Wet seksuele misdrijven
Ten slotte overweegt het hof dat per 1 juli 2024 de Wet seksuele misdrijven in werking is getreden. Het hof heeft ambtshalve vastgesteld dat met de inwerkingtreding van deze wet geen sprake is van een wijziging van het sanctierecht ten gunste van de verdachte, zodat het hof is uitgegaan van de strafdreiging zoals neergelegd in artikel 244 (oud) jo. artikel 248, tweede lid (oud), van het Wetboek van Strafrecht.

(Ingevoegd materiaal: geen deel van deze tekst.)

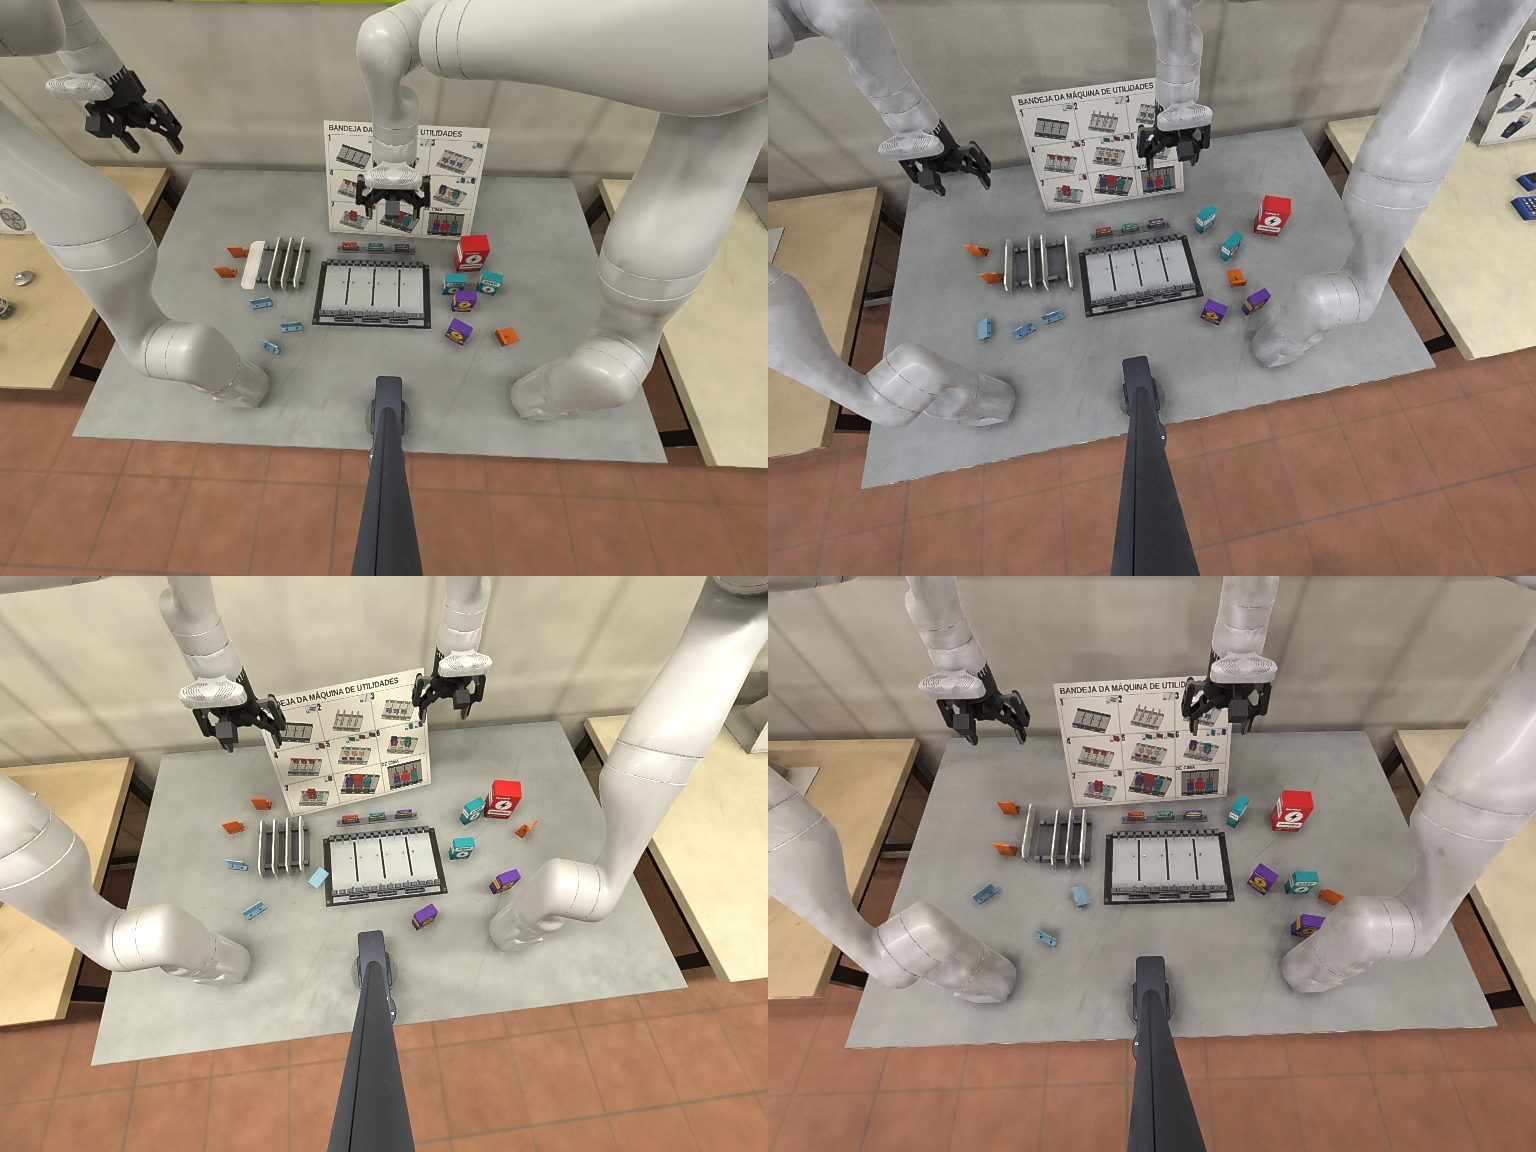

Toepasselijke wettelijke voorschriften
De beslissing is gegrond op de artikelen 14a, 14b, 14c, 36f, 244 en 248 van het Wetboek van Strafrecht, zoals deze ten tijde van het bewezenverklaarde rechtens golden dan wel ten tijde van het wijzen van dit arrest rechtens gelden.

BESLISSING

Het hof:
vernietigt het vonnis waarvan beroep ten aanzien van de opgelegde straf en doet in zoverre opnieuw recht:
veroordeelt de verdachte tot een
gevangenisstrafvoor de duur van
18 (achttien) maanden;
bepaalt dat een gedeelte van de gevangenisstraf, groot
6 (zes) maanden, niet ten uitvoer zal worden gelegd, tenzij de rechter later anders mocht gelasten omdat de verdachte zich voor het einde van een proeftijd van
3 (drie) jarenaan een strafbaar feit heeft schuldig gemaakt of de verdachte gedurende de proeftijd van 3 (drie) jaren ten behoeve van het vaststellen van zijn identiteit geen medewerking heeft verleend aan het nemen van een of meer vingerafdrukken of geen identiteitsbewijs als bedoeld in artikel 1 van de Wet op de identificatieplicht ter inzage heeft aangeboden of geen medewerking heeft verleend aan het reclasseringstoezicht, bedoeld in artikel 14c van het Wetboek van Strafrecht, de medewerking aan huisbezoeken en het zich melden bij de reclasseringsinstelling zo vaak en zolang als de reclasseringsinstelling dit noodzakelijk acht daaronder begrepen, dan wel de hierna te noemen bijzondere voorwaarde niet heeft nageleefd;
stelt als bijzondere voorwaarde dat de veroordeelde gedurende de proeftijd geen contact zal opnemen, zoeken of hebben – in welke vorm dan ook, ook niet via derden – met [slachtoffer 1] (geboren op [geboortedatum 1] ), met [slachtoffer 3] (geboren op [geboortedatum 2] ) en met [slachtoffer 2] (geboren op [geboortedatum 3] );
beveelt dat de tijd die door de verdachte vóór de tenuitvoerlegging van deze uitspraak in enige in artikel 27, eerste lid, van het Wetboek van Strafrecht bedoelde vorm van voorarrest is doorgebracht, bij de uitvoering van de opgelegde gevangenisstraf in mindering zal worden gebracht, voor zover die tijd niet reeds op een andere straf in mindering is gebracht;
bevestigt het vonnis waarvan beroep voor het overige met inachtneming van het hiervoor overwogene.
Aldus gewezen door:
mr. J.T.F.M. van Krieken, voorzitter,
mr. O.M.J.J. van de Loo en mr. H.A.T.G. Koning, raadsheren,
in tegenwoordigheid van mr. J.A.A. Vulto, griffier,
en op 1 augustus 2024 ter openbare terechtzitting uitgesproken.
Mr. O.M.J.J. van de Loo is buiten staat dit arrest mede te ondertekenen.